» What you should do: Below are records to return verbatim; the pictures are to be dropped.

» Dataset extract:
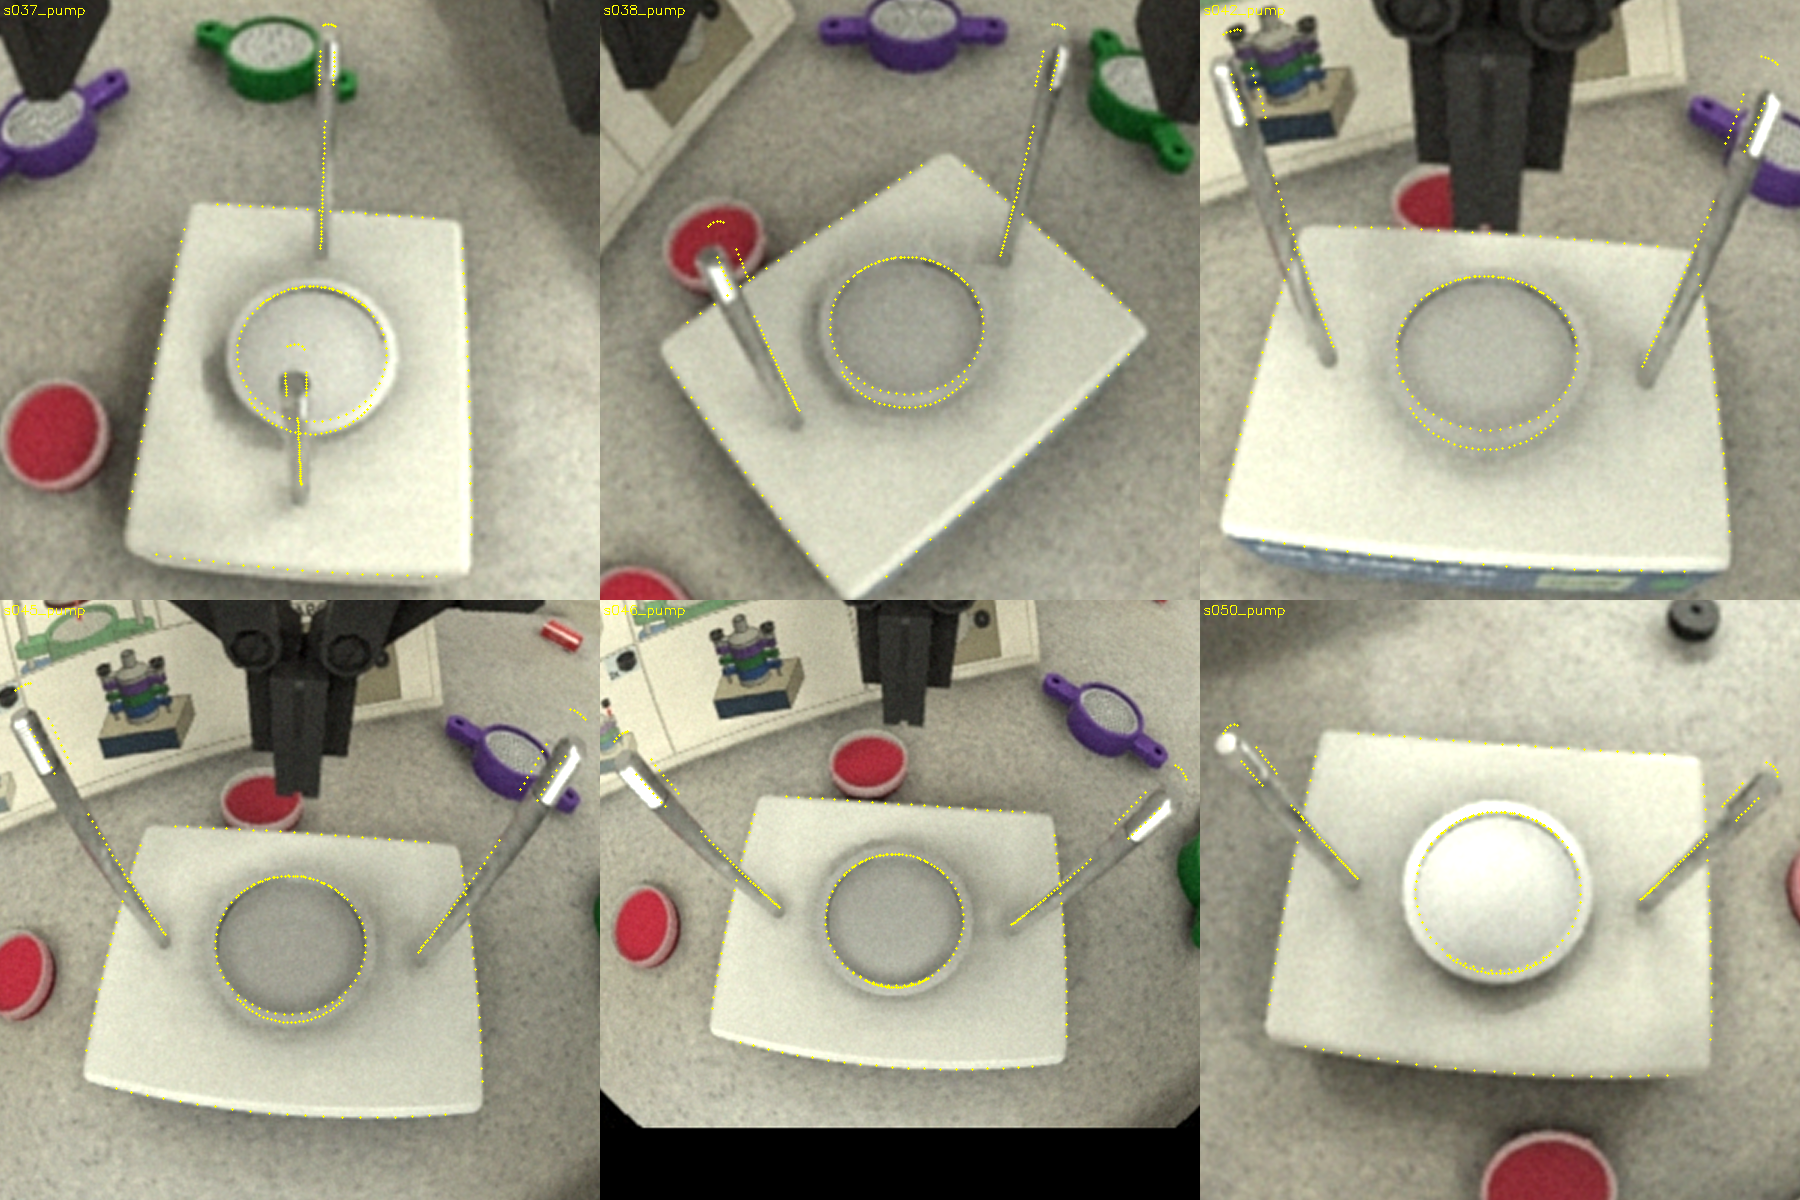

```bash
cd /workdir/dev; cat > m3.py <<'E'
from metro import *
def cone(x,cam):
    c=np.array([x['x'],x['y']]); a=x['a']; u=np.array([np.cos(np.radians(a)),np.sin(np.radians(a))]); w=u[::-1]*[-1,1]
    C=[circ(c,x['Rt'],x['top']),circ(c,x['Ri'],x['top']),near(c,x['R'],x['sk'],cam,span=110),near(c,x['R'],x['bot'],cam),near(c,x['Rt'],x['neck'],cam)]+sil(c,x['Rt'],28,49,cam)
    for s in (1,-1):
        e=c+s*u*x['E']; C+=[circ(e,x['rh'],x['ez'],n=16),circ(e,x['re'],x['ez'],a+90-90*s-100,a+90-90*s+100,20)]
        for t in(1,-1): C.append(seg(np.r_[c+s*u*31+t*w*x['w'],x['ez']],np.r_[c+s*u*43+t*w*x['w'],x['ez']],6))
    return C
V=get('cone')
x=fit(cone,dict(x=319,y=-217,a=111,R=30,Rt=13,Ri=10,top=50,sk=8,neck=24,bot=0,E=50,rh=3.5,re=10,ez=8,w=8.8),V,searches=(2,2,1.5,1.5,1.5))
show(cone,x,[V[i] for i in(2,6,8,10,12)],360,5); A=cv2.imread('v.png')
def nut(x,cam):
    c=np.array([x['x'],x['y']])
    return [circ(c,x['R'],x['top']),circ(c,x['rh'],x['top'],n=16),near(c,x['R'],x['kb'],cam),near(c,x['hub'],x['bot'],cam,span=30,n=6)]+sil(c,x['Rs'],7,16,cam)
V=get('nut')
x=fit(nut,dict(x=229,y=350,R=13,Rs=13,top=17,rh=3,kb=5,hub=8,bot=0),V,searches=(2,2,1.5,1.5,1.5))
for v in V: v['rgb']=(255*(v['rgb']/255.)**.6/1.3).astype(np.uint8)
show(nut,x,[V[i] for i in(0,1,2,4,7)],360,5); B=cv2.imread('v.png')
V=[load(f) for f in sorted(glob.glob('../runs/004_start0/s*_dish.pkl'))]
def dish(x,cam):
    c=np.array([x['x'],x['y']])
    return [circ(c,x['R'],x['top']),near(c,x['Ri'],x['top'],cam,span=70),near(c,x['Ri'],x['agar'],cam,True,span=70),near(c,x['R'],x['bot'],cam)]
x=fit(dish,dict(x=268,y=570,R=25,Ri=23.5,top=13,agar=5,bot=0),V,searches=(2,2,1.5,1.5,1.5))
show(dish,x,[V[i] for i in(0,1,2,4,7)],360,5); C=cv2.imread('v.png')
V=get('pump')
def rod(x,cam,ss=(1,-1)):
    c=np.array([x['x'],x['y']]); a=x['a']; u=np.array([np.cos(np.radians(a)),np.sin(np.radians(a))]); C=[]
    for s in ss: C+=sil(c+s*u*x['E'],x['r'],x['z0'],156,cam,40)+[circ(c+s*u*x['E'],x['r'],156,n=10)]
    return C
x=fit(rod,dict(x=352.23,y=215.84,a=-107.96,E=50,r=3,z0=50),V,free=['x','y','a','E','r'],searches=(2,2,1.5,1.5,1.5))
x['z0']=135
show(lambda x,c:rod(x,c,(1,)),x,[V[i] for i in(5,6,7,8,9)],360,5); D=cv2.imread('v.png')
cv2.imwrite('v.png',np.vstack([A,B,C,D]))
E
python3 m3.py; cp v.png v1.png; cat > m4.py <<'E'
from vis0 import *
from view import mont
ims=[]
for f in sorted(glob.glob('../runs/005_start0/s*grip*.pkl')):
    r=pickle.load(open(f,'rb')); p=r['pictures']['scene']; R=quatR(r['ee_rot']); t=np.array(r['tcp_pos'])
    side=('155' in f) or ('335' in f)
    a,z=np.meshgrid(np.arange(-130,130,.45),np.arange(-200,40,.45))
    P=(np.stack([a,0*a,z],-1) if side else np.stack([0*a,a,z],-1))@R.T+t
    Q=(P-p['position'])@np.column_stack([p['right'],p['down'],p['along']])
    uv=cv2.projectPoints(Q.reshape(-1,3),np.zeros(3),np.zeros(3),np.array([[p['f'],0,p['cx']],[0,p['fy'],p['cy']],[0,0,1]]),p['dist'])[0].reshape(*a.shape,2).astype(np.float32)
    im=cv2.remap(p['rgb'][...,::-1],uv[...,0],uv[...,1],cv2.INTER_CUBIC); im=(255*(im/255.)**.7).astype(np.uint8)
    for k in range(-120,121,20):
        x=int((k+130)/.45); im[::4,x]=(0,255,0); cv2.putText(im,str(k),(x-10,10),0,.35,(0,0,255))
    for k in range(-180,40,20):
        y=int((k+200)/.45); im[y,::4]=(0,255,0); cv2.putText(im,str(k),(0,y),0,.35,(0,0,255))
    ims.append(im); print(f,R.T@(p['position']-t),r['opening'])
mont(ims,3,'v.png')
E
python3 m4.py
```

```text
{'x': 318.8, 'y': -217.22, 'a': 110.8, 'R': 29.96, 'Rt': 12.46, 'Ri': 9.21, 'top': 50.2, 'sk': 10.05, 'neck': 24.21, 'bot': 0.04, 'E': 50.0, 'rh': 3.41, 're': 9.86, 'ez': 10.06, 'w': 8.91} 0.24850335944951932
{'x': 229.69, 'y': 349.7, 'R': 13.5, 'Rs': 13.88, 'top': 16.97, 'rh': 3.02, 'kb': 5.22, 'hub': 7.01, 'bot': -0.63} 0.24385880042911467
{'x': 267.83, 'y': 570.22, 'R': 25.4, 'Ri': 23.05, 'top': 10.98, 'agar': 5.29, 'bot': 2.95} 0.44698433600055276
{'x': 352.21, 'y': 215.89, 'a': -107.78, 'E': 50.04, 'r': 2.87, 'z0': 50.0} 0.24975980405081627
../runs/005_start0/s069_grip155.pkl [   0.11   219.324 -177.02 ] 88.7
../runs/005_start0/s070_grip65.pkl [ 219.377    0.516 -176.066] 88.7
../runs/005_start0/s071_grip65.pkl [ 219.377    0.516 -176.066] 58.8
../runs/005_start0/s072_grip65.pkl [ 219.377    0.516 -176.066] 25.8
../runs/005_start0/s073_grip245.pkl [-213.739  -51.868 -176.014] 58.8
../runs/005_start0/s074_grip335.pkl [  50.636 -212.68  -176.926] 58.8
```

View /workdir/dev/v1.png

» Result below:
```bash
cd /workdir/dev; cat > m3.py <<'E'
from metro import *
def cone(x,cam):
    c=np.array([x['x'],x['y']]); a=x['a']; u=np.array([np.cos(np.radians(a)),np.sin(np.radians(a))]); w=u[::-1]*[-1,1]
    C=[circ(c,x['Rt'],x['top']),circ(c,x['Ri'],x['top']),near(c,x['R'],x['sk'],cam,span=110),near(c,x['R'],x['bot'],cam),near(c,x['Rt'],x['neck'],cam)]+sil(c,x['Rt'],28,49,cam)
    for s in (1,-1):
        e=c+s*u*x['E']; C+=[circ(e,x['rh'],x['ez'],n=16),circ(e,x['re'],x['ez'],a+90-90*s-100,a+90-90*s+100,20)]
        for t in(1,-1): C.append(seg(np.r_[c+s*u*31+t*w*x['w'],x['ez']],np.r_[c+s*u*43+t*w*x['w'],x['ez']],6))
    return C
V=get('cone')
x=fit(cone,dict(x=319,y=-217,a=111,R=30,Rt=13,Ri=10,top=50,sk=8,neck=24,bot=0,E=50,rh=3.5,re=10,ez=8,w=8.8),V,searches=(2,2,1.5,1.5,1.5))
show(cone,x,[V[i] for i in(2,6,8,10,12)],360,5); A=cv2.imread('v.png')
def nut(x,cam):
    c=np.array([x['x'],x['y']])
    return [circ(c,x['R'],x['top']),circ(c,x['rh'],x['top'],n=16),near(c,x['R'],x['kb'],cam),near(c,x['hub'],x['bot'],cam,span=30,n=6)]+sil(c,x['Rs'],7,16,cam)
V=get('nut')
x=fit(nut,dict(x=229,y=350,R=13,Rs=13,top=17,rh=3,kb=5,hub=8,bot=0),V,searches=(2,2,1.5,1.5,1.5))
for v in V: v['rgb']=(255*(v['rgb']/255.)**.6/1.3).astype(np.uint8)
show(nut,x,[V[i] for i in(0,1,2,4,7)],360,5); B=cv2.imread('v.png')
V=[load(f) for f in sorted(glob.glob('../runs/004_start0/s*_dish.pkl'))]
def dish(x,cam):
    c=np.array([x['x'],x['y']])
    return [circ(c,x['R'],x['top']),near(c,x['Ri'],x['top'],cam,span=70),near(c,x['Ri'],x['agar'],cam,True,span=70),near(c,x['R'],x['bot'],cam)]
x=fit(dish,dict(x=268,y=570,R=25,Ri=23.5,top=13,agar=5,bot=0),V,searches=(2,2,1.5,1.5,1.5))
show(dish,x,[V[i] for i in(0,1,2,4,7)],360,5); C=cv2.imread('v.png')
V=get('pump')
def rod(x,cam,ss=(1,-1)):
    c=np.array([x['x'],x['y']]); a=x['a']; u=np.array([np.cos(np.radians(a)),np.sin(np.radians(a))]); C=[]
    for s in ss: C+=sil(c+s*u*x['E'],x['r'],x['z0'],156,cam,40)+[circ(c+s*u*x['E'],x['r'],156,n=10)]
    return C
x=fit(rod,dict(x=352.23,y=215.84,a=-107.96,E=50,r=3,z0=50),V,free=['x','y','a','E','r'],searches=(2,2,1.5,1.5,1.5))
x['z0']=135
show(lambda x,c:rod(x,c,(1,)),x,[V[i] for i in(5,6,7,8,9)],360,5); D=cv2.imread('v.png')
cv2.imwrite('v.png',np.vstack([A,B,C,D]))
E
python3 m3.py; cp v.png v1.png; cat > m4.py <<'E'
from vis0 import *
from view import mont
ims=[]
for f in sorted(glob.glob('../runs/005_start0/s*grip*.pkl')):
    r=pickle.load(open(f,'rb')); p=r['pictures']['scene']; R=quatR(r['ee_rot']); t=np.array(r['tcp_pos'])
    side=('155' in f) or ('335' in f)
    a,z=np.meshgrid(np.arange(-130,130,.45),np.arange(-200,40,.45))
    P=(np.stack([a,0*a,z],-1) if side else np.stack([0*a,a,z],-1))@R.T+t
    Q=(P-p['position'])@np.column_stack([p['right'],p['down'],p['along']])
    uv=cv2.projectPoints(Q.reshape(-1,3),np.zeros(3),np.zeros(3),np.array([[p['f'],0,p['cx']],[0,p['fy'],p['cy']],[0,0,1]]),p['dist'])[0].reshape(*a.shape,2).astype(np.float32)
    im=cv2.remap(p['rgb'][...,::-1],uv[...,0],uv[...,1],cv2.INTER_CUBIC); im=(255*(im/255.)**.7).astype(np.uint8)
    for k in range(-120,121,20):
        x=int((k+130)/.45); im[::4,x]=(0,255,0); cv2.putText(im,str(k),(x-10,10),0,.35,(0,0,255))
    for k in range(-180,40,20):
        y=int((k+200)/.45); im[y,::4]=(0,255,0); cv2.putText(im,str(k),(0,y),0,.35,(0,0,255))
    ims.append(im); print(f,R.T@(p['position']-t),r['opening'])
mont(ims,3,'v.png')
E
python3 m4.py
```

```text
{'x': 318.8, 'y': -217.22, 'a': 110.8, 'R': 29.96, 'Rt': 12.46, 'Ri': 9.21, 'top': 50.2, 'sk': 10.05, 'neck': 24.21, 'bot': 0.04, 'E': 50.0, 'rh': 3.41, 're': 9.86, 'ez': 10.06, 'w': 8.91} 0.24850335944951932
{'x': 229.69, 'y': 349.7, 'R': 13.5, 'Rs': 13.88, 'top': 16.97, 'rh': 3.02, 'kb': 5.22, 'hub': 7.01, 'bot': -0.63} 0.24385880042911467
{'x': 267.83, 'y': 570.22, 'R': 25.4, 'Ri': 23.05, 'top': 10.98, 'agar': 5.29, 'bot': 2.95} 0.44698433600055276
{'x': 352.21, 'y': 215.89, 'a': -107.78, 'E': 50.04, 'r': 2.87, 'z0': 50.0} 0.24975980405081627
../runs/005_start0/s069_grip155.pkl [   0.11   219.324 -177.02 ] 88.7
../runs/005_start0/s070_grip65.pkl [ 219.377    0.516 -176.066] 88.7
../runs/005_start0/s071_grip65.pkl [ 219.377    0.516 -176.066] 58.8
../runs/005_start0/s072_grip65.pkl [ 219.377    0.516 -176.066] 25.8
../runs/005_start0/s073_grip245.pkl [-213.739  -51.868 -176.014] 58.8
../runs/005_start0/s074_grip335.pkl [  50.636 -212.68  -176.926] 58.8
```

View /workdir/dev/v1.png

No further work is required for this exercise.